Republic of Ireland’s Open Data Strategy: Observations and Recommendations

Tracey P. Lauriault, Programmable City Project, NIRSA, National University of Ireland Maynooth, County Kildare, Republic of Ireland

The Programmable City Working Paper 3 (Complete Working Paper is available here)

Executive Summary

Working Paper 3 of the Programmable City Project is a response to the Republic of Ireland’s Department of Public Expenditures and Reform (DPER) Open Data launch and the reports produced by Insight at the National University of Ireland Galway (NUIG), who were awarded the contract from a government call for tender (CfT).  The Working Paper provides background context to the open data plan and critically considers governance; infrastructure; records management as well as information management and information technology (IM/IT); Legal, policy and ethical frameworks; public engagement; data curation; data dissemination and publication, and evaluation.  The Paper proposes reconceptualizing open data as a function of government record keeping, information management, shared services and national spatial data infrastructures as opposed to a standalone program.  By doing so, it is suggested, open data simply becomes a good governance strategy and by integrating it into broader government administration information management provides it with sustainability, especially if it becomes a normalized data dissemination strategy and a public engagement mechanism.  The Working Paper also includes a number of recommendations for consideration in addition to or to complement those provided by Insight.  Recommendations are as follows:

1. Good Governance

  • Open data should be a natural extension of good governance strategies and not stand alone programs.
  • Open data should be a key component of government information management (IM), record management, IT and national spatial data infrastructures (NSDI).
  • Open data should be part of a coordinated data and information dissemination strategy, which should also include publicly funded research data, scientific data, data from the humanities, and other qualitative data.
  • Focus on the production and maintenance of good quality public sector, administration, research, geospatial and scientific datasets and less on commercialization, innovation and ‘high value’ datasets.
  • Focus on data that have societal and environmental value, and also on core/framework datasets upon which other datasets can be integrated into.

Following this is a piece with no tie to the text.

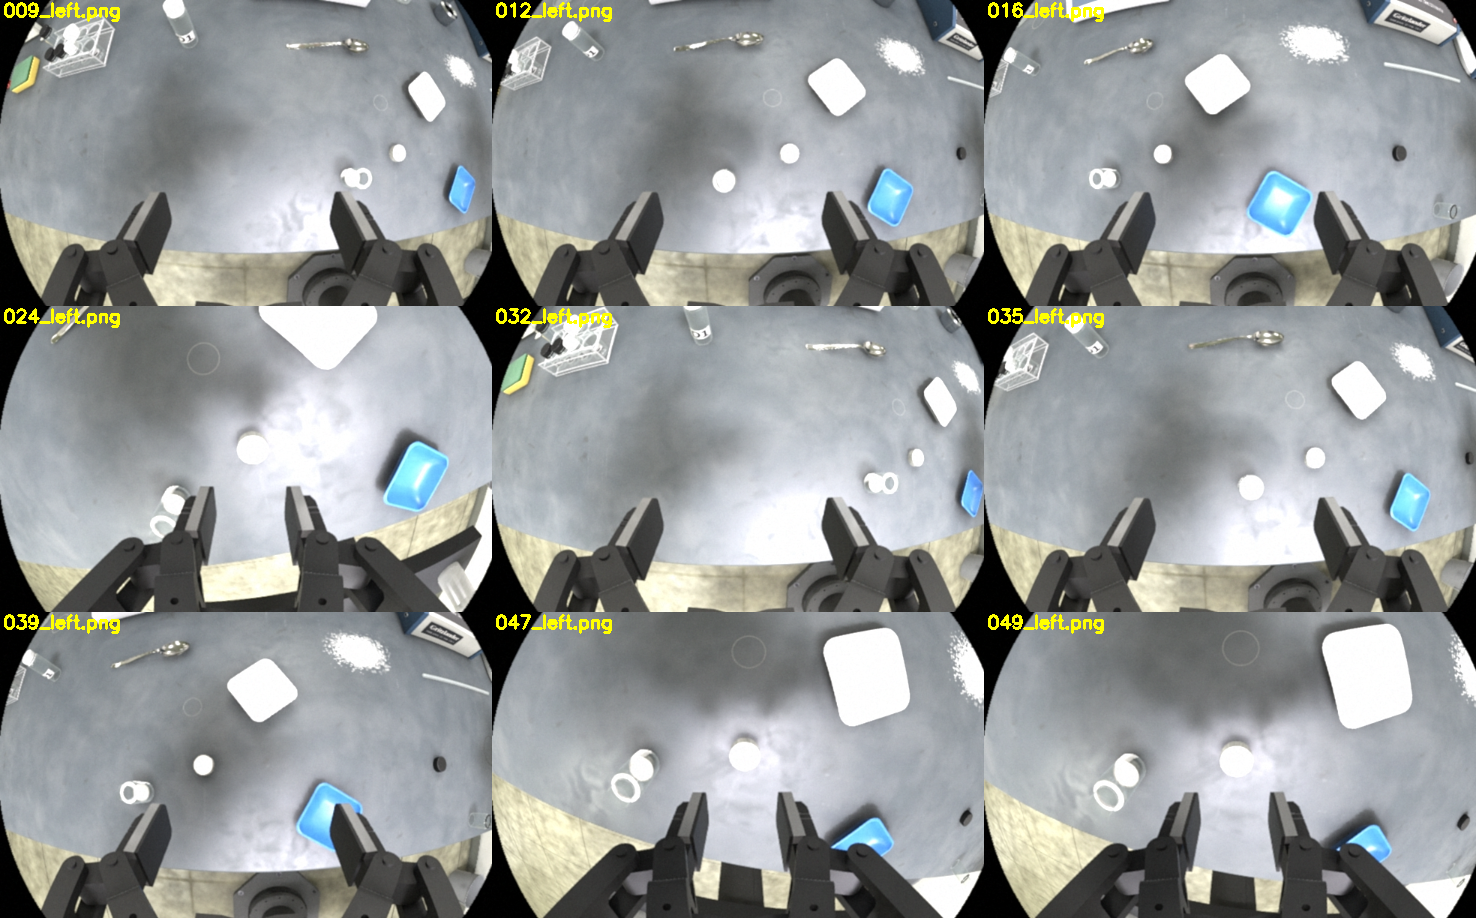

2. Open Data, Records & Information Management and Thinking more Critically about Data

  • Consider open Data as a good governance strategy and as part of data and information management.
  • Integrate Open Data into IM/IT, Shared Services and integrate with the NSDI
  • Data infrastructures are critically important, Open Data should be considered with cloud computing, high speed internet, and hardware and software.
  • Open datasets should be thought of as government records (data & information) and should be managed accordingly.
  • Adopt a life-cycle and data curation approach to the management, preservation and dissemination of Open Data datasets.
  • Implement the NSDI and consider the CGDI principles for the NSDI and for Open Data in Ireland.
  • Critically reflect on data more broadly and not just as objects at the end of an information pipeline.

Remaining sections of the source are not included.